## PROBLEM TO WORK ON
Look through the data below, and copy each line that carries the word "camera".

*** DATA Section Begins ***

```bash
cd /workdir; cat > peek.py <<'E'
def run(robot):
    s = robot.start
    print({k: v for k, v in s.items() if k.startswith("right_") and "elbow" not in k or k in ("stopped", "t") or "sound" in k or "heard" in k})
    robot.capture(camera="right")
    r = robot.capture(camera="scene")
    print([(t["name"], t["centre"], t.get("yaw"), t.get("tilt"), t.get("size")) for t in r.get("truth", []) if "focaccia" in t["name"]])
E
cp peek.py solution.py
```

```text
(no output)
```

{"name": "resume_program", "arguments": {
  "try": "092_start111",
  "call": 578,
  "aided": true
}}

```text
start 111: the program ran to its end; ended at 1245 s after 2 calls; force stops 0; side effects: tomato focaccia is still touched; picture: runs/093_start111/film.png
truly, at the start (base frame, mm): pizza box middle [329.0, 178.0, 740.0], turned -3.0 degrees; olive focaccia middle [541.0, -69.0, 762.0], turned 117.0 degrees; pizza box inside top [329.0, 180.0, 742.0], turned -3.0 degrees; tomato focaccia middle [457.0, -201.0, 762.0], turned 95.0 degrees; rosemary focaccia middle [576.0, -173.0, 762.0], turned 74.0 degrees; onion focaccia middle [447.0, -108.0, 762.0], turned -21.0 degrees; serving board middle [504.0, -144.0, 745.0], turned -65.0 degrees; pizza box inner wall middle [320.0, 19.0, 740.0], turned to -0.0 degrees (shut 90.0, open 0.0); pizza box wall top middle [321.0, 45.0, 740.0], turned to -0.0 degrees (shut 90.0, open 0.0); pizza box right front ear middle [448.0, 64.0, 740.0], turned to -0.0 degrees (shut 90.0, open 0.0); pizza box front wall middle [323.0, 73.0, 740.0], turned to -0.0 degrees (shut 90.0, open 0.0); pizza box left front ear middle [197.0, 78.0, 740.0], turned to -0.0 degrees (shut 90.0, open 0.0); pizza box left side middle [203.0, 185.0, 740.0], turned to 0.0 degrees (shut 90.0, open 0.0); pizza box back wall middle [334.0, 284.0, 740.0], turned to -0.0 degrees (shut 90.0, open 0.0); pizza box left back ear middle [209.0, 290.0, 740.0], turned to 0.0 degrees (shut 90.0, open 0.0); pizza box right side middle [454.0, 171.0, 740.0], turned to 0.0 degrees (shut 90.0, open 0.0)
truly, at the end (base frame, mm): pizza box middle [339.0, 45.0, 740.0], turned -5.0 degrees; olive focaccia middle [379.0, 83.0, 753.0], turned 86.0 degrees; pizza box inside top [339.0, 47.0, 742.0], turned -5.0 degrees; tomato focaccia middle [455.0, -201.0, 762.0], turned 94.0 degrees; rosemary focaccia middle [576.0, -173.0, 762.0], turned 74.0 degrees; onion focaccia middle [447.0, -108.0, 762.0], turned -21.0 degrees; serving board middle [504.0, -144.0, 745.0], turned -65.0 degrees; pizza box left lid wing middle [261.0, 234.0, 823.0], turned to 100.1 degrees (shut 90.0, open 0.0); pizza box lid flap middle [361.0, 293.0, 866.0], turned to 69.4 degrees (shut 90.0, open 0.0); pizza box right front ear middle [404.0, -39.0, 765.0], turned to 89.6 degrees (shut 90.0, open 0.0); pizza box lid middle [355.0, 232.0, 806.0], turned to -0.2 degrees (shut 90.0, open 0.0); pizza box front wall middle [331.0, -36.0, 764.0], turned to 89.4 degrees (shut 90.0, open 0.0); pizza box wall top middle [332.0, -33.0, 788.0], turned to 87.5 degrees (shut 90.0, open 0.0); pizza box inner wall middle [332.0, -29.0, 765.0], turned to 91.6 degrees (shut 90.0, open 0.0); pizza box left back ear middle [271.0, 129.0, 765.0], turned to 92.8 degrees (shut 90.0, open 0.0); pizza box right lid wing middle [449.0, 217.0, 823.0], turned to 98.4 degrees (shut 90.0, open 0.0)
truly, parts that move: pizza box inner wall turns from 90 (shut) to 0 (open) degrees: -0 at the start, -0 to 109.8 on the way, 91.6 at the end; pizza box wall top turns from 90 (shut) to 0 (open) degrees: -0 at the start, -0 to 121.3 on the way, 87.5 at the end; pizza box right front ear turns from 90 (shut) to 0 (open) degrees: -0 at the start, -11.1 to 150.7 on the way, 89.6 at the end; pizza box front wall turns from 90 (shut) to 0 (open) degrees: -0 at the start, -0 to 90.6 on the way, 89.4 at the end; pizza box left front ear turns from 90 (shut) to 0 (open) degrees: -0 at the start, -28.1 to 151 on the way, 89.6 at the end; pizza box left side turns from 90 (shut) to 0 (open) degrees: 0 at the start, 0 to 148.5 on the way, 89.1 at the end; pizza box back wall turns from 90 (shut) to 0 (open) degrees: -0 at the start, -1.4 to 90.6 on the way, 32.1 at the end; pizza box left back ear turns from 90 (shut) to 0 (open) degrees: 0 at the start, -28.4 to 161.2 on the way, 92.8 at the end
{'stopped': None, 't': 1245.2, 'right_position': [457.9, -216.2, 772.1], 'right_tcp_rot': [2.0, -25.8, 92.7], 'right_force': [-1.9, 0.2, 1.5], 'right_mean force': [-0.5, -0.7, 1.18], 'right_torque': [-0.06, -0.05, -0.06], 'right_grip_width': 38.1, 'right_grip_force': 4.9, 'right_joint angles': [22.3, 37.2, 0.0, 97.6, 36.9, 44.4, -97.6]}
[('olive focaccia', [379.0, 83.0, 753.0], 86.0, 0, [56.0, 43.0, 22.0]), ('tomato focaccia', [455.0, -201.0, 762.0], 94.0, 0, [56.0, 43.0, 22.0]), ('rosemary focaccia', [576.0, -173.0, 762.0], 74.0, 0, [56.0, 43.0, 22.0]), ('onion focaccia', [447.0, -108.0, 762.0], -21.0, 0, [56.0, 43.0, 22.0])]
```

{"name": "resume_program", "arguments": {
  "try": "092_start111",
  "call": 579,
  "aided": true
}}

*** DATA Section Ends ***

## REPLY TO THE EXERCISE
    robot.capture(camera="right")
    r = robot.capture(camera="scene")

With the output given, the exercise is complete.